Passage of the voter photo identification bill by the Legislature last week was a giant step backward on voters' rights and expenditures by the state. The League of Women Voters of Kansas urges Gov. Sam Brownback to veto this legislation.
The bill requires eligible citizens to present a government-issued, current and valid photo identification at the polling place in 2012 and proof of citizenship by 2013 in order to exercise their constitutional right to vote. It is a prime example of wasteful use of taxpayers' money that will likely cost the state of Kansas millions of dollars at a time when we are cutting essential state government services.
Kansans sent a clear message in the November 2010 election: They want responsible, cost-efficient government. Yet lawmakers are squandering precious taxpayer dollars to pay for voter photo ID when our state has effective identification procedures already in place.
U.S. courts have ruled that to charge someone for documents to be able to vote would violate the U.S. Constitution. (It would be a poll tax.) They have ruled that states must provide free documents that are required for voting.
However, the Legislature has not budgeted the money for the cost of this photo ID program or the requirement of citizenship documents, or to defend a court challenge.
According to a survey of the Brennan Center for Justice at New York University School of Law, as many as 11 percent of voters do not have government-issued photo identification. That could mean the state will have to pay more than $3 million to provide free identification.
What is more, the burden will be greatest for citizens for whom it is most cost-prohibitive or inconvenient: the elderly or those who have to take off work, get transportation, stand in line and apply for documentation. Often these individuals don't have the underlying documentation that is needed to get an ID. Thus this requirement would disenfranchise the very people who currently must work the hardest to vote.

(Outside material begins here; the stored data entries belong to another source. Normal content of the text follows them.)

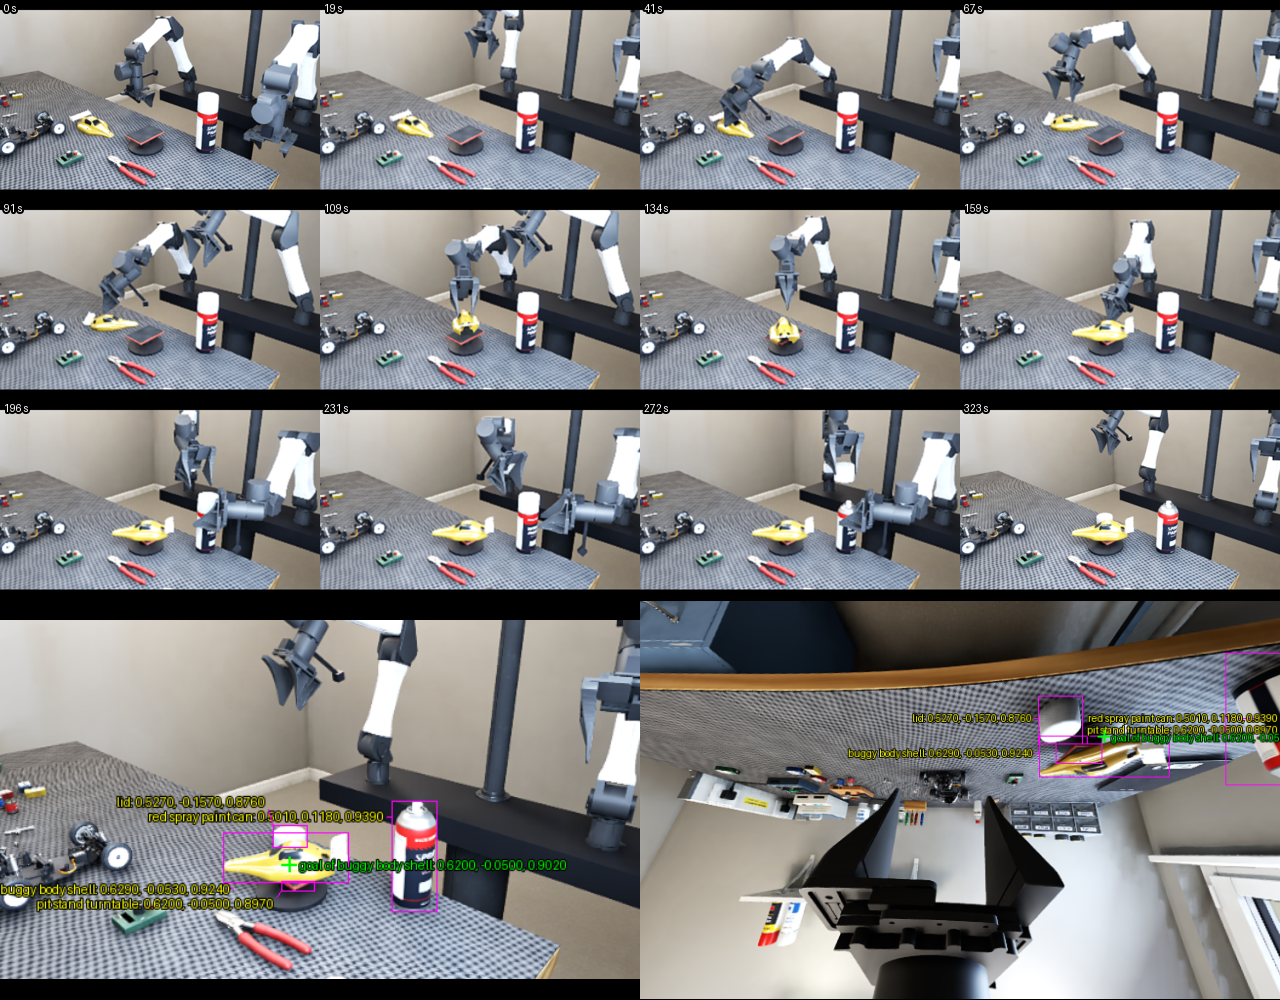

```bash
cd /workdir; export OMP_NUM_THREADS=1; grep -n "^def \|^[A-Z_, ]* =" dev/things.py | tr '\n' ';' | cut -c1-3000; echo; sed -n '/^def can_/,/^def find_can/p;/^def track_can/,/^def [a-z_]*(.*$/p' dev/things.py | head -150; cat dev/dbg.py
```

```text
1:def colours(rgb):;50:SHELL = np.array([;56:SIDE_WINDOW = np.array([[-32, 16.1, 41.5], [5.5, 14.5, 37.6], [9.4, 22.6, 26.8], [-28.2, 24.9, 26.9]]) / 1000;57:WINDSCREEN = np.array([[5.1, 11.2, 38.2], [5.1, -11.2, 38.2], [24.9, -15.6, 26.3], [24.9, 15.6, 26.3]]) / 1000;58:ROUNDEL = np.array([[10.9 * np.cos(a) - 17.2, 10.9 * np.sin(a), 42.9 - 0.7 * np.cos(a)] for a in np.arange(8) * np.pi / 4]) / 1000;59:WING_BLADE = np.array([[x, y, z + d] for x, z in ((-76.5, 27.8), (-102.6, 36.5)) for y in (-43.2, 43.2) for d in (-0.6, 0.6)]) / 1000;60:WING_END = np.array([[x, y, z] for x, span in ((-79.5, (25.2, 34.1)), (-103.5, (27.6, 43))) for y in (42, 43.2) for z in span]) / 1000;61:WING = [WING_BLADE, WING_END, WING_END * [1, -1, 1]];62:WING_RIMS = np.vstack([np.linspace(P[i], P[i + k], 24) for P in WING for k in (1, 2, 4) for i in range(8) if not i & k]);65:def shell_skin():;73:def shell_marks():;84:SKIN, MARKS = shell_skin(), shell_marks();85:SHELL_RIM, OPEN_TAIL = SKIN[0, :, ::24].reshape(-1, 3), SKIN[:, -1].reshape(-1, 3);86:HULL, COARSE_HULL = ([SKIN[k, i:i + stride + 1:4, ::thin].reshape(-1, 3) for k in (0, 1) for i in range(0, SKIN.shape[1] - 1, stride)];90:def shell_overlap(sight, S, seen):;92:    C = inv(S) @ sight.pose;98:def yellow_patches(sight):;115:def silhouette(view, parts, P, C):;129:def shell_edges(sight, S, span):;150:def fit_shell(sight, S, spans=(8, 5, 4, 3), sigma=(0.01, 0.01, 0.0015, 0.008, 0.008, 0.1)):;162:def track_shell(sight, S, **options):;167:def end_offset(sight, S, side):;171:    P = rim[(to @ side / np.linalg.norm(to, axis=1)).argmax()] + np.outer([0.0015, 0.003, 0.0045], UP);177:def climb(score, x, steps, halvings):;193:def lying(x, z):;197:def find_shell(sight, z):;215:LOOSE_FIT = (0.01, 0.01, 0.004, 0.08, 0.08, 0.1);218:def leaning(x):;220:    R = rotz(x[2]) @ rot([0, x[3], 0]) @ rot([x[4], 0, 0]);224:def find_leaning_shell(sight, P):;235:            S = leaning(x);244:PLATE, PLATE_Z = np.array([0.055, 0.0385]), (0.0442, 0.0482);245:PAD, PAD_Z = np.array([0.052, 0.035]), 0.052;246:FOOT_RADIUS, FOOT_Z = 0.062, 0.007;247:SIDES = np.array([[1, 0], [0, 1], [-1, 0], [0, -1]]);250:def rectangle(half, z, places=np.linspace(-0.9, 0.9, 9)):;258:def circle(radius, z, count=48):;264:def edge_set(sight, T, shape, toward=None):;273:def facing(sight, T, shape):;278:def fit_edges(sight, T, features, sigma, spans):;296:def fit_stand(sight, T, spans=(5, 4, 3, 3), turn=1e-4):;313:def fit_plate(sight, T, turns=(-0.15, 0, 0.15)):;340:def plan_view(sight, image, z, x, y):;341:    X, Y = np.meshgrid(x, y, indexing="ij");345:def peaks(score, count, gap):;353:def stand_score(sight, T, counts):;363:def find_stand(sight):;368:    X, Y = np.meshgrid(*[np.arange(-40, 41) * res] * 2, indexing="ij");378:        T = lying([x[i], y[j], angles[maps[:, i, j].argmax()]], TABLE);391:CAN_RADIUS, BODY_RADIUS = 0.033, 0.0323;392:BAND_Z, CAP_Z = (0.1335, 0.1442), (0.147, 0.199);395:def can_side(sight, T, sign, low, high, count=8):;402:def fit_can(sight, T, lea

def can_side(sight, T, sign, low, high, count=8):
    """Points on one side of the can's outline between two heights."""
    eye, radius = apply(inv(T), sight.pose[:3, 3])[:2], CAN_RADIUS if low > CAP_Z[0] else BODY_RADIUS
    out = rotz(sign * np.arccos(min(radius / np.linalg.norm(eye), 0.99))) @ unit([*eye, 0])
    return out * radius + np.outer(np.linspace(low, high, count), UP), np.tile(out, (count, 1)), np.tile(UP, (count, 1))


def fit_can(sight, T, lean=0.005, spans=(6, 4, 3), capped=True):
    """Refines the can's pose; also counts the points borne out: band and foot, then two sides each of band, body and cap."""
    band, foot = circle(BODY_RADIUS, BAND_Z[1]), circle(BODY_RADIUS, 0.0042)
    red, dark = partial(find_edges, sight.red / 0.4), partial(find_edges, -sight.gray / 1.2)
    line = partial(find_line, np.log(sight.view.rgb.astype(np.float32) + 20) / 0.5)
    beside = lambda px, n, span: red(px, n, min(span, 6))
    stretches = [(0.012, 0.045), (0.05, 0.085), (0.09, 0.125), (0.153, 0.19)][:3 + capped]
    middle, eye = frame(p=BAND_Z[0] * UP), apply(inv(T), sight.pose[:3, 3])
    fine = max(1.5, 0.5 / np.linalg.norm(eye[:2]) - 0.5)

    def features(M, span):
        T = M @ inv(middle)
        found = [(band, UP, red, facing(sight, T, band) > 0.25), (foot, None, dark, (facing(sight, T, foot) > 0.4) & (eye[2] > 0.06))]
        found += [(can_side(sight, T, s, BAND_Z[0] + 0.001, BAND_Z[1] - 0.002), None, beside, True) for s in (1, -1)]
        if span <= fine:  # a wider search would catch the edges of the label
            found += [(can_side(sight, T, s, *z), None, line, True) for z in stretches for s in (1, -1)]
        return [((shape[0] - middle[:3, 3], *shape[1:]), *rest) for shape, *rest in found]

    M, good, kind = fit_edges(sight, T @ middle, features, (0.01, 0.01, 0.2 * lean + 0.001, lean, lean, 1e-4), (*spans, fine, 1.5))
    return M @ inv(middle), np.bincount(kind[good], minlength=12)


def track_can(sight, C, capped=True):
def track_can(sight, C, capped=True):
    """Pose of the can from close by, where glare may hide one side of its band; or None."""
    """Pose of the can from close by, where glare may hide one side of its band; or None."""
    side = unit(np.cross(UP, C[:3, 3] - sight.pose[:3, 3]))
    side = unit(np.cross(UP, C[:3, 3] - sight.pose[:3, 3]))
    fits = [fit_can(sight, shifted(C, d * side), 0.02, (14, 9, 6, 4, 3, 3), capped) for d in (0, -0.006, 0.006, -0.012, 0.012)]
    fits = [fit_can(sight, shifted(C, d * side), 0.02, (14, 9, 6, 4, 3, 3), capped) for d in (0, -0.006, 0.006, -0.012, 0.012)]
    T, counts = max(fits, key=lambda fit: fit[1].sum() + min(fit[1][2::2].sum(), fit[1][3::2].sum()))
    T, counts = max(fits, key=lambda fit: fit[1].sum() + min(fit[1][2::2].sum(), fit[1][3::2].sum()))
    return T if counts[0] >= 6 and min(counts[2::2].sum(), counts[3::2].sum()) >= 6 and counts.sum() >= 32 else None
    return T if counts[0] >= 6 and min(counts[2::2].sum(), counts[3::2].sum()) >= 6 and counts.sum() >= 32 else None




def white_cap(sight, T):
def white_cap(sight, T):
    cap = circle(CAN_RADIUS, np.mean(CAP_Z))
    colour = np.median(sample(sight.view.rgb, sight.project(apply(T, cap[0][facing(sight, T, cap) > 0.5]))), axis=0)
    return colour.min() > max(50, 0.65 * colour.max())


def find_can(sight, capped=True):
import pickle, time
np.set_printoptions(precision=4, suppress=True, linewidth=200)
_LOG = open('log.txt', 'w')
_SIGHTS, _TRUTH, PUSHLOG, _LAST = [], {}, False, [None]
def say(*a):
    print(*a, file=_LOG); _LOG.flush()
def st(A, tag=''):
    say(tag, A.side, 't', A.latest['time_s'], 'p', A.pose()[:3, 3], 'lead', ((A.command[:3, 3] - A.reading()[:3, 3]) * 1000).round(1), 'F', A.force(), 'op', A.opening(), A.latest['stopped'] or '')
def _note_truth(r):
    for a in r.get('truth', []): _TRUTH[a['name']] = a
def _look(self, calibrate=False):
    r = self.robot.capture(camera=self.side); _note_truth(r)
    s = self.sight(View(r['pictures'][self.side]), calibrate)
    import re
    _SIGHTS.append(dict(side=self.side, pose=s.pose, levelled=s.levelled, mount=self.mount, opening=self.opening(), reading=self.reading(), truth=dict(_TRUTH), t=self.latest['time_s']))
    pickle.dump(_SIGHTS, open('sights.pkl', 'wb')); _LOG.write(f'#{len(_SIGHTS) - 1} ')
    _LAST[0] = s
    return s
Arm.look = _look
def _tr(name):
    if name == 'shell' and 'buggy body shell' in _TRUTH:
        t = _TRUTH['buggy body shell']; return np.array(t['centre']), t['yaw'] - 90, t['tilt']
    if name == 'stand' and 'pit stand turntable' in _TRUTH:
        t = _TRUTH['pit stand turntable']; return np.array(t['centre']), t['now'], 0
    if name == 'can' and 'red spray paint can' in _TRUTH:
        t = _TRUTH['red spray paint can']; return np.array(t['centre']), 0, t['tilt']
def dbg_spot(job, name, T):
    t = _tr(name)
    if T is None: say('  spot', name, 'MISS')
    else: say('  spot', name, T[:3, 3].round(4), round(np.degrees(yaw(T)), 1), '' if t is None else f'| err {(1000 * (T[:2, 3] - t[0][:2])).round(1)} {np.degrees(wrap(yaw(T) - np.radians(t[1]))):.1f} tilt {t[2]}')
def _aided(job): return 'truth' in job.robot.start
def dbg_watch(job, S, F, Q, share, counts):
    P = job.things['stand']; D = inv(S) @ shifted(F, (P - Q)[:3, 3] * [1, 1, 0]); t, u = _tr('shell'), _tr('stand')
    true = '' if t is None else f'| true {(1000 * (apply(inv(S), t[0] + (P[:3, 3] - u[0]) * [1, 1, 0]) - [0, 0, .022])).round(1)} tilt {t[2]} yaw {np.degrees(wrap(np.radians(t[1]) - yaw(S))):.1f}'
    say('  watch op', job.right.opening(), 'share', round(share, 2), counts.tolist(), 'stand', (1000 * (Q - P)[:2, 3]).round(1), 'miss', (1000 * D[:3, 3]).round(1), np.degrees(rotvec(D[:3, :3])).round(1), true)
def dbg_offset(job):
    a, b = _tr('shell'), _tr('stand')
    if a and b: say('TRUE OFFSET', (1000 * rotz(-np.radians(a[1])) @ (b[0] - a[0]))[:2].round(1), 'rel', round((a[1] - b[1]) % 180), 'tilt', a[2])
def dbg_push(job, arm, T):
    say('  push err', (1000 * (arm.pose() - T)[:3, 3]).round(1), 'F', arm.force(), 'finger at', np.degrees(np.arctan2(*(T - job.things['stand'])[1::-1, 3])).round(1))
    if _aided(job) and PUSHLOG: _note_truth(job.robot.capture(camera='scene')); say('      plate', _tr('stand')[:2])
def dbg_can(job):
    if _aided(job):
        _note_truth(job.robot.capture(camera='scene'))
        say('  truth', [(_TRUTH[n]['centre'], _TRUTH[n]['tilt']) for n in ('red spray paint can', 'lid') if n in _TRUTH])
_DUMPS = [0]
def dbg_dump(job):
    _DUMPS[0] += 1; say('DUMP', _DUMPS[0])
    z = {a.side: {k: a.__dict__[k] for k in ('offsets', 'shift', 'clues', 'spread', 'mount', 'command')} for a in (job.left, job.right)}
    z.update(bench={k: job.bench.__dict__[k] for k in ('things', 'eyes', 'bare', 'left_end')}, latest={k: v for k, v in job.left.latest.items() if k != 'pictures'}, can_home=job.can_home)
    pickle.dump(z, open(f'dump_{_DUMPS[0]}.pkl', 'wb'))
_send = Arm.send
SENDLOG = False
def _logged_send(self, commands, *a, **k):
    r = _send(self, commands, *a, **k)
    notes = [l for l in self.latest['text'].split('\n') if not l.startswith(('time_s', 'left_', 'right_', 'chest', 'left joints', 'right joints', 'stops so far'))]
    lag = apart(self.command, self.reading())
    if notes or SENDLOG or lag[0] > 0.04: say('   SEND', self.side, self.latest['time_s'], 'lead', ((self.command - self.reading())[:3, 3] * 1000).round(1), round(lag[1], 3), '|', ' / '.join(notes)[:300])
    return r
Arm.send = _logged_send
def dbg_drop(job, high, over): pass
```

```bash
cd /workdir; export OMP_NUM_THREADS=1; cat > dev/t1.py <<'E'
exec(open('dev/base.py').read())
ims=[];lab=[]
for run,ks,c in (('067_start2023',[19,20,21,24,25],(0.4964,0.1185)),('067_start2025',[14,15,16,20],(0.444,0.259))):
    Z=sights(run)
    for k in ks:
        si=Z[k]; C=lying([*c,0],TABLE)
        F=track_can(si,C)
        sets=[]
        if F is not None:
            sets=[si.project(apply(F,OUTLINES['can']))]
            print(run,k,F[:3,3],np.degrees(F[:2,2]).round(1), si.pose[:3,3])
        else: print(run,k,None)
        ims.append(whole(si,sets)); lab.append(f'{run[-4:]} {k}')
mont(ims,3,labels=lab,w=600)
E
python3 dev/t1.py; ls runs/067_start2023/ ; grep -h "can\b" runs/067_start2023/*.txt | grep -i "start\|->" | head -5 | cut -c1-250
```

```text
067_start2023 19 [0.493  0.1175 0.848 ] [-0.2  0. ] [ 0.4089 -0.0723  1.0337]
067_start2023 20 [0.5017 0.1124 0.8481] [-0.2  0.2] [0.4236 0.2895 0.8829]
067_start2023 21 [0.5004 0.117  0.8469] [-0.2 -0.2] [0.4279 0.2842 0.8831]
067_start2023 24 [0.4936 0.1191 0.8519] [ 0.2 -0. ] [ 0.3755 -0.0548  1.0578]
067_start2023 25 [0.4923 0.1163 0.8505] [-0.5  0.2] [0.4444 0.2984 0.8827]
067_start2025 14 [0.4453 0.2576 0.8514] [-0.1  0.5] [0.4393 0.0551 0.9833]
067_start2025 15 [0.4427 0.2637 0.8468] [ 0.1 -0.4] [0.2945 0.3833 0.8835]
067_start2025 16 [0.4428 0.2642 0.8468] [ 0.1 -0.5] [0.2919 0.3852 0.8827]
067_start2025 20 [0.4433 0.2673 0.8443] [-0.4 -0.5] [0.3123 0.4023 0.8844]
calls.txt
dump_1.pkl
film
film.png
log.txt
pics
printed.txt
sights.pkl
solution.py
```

This is a foolish experiment when there is no data to prove that there is a fraud problem in Kansas. Indeed, the Brennan Center calculated that Kansans are twice as likely to get hit by lightning as to have their votes canceled out by fraudulently cast votes.
Where do the Legislature and the governor think the millions of dollars to implement this plan will come from? There is no such thing as a free voter ID.
States with such laws have found that it cost counties thousands of dollars annually to implement just the ID part of such a law. In addition, there are other significant costs that need to be addressed, such as additional poll worker training, public education campaigns, defending against lawsuits, and printing and mailing additional absentee ballots.
In modern society, it is easy to assume that everyone has appropriate ID or can prove his or her citizenship. But it is more difficult than one might think.
The costs in time and money of obtaining proof of citizenship and photo ID clearly will discourage voter participation. Our state government should be in the business of making it easier for citizens to vote, not adding costly restrictions and hassles that will negatively affect voters.